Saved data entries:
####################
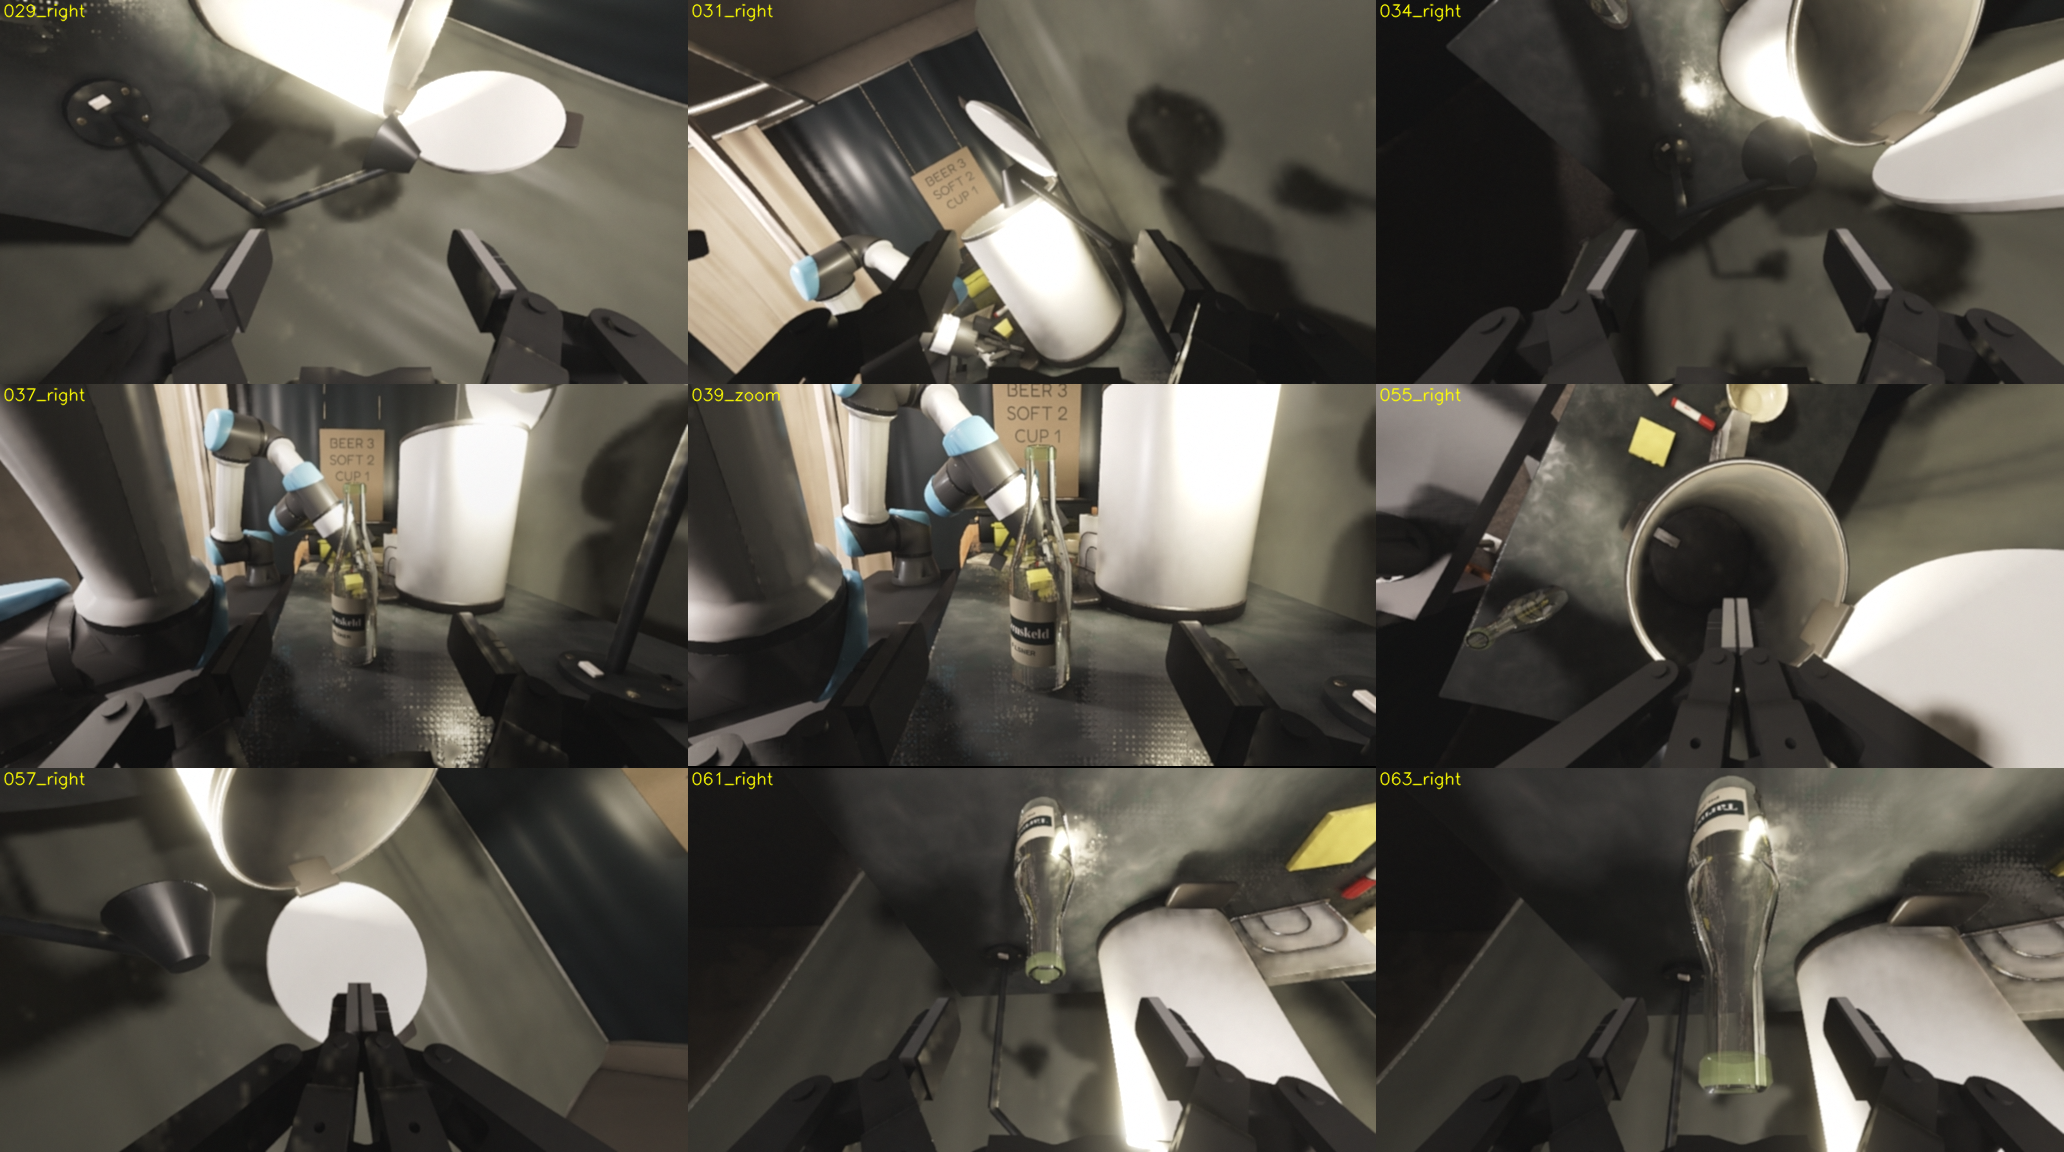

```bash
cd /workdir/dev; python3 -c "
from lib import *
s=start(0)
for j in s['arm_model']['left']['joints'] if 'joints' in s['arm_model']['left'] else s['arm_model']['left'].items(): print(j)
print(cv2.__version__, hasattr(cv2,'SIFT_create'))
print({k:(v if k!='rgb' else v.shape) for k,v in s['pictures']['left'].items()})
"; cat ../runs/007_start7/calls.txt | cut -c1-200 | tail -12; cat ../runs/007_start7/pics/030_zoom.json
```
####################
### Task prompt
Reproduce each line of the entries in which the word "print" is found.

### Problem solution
for j in s['arm_model']['left']['joints'] if 'joints' in s['arm_model']['left'] else s['arm_model']['left'].items(): print(j)
print(cv2.__version__, hasattr(cv2,'SIFT_create'))
print({k:(v if k!='rgb' else v.shape) for k,v in s['pictures']['left'].items()})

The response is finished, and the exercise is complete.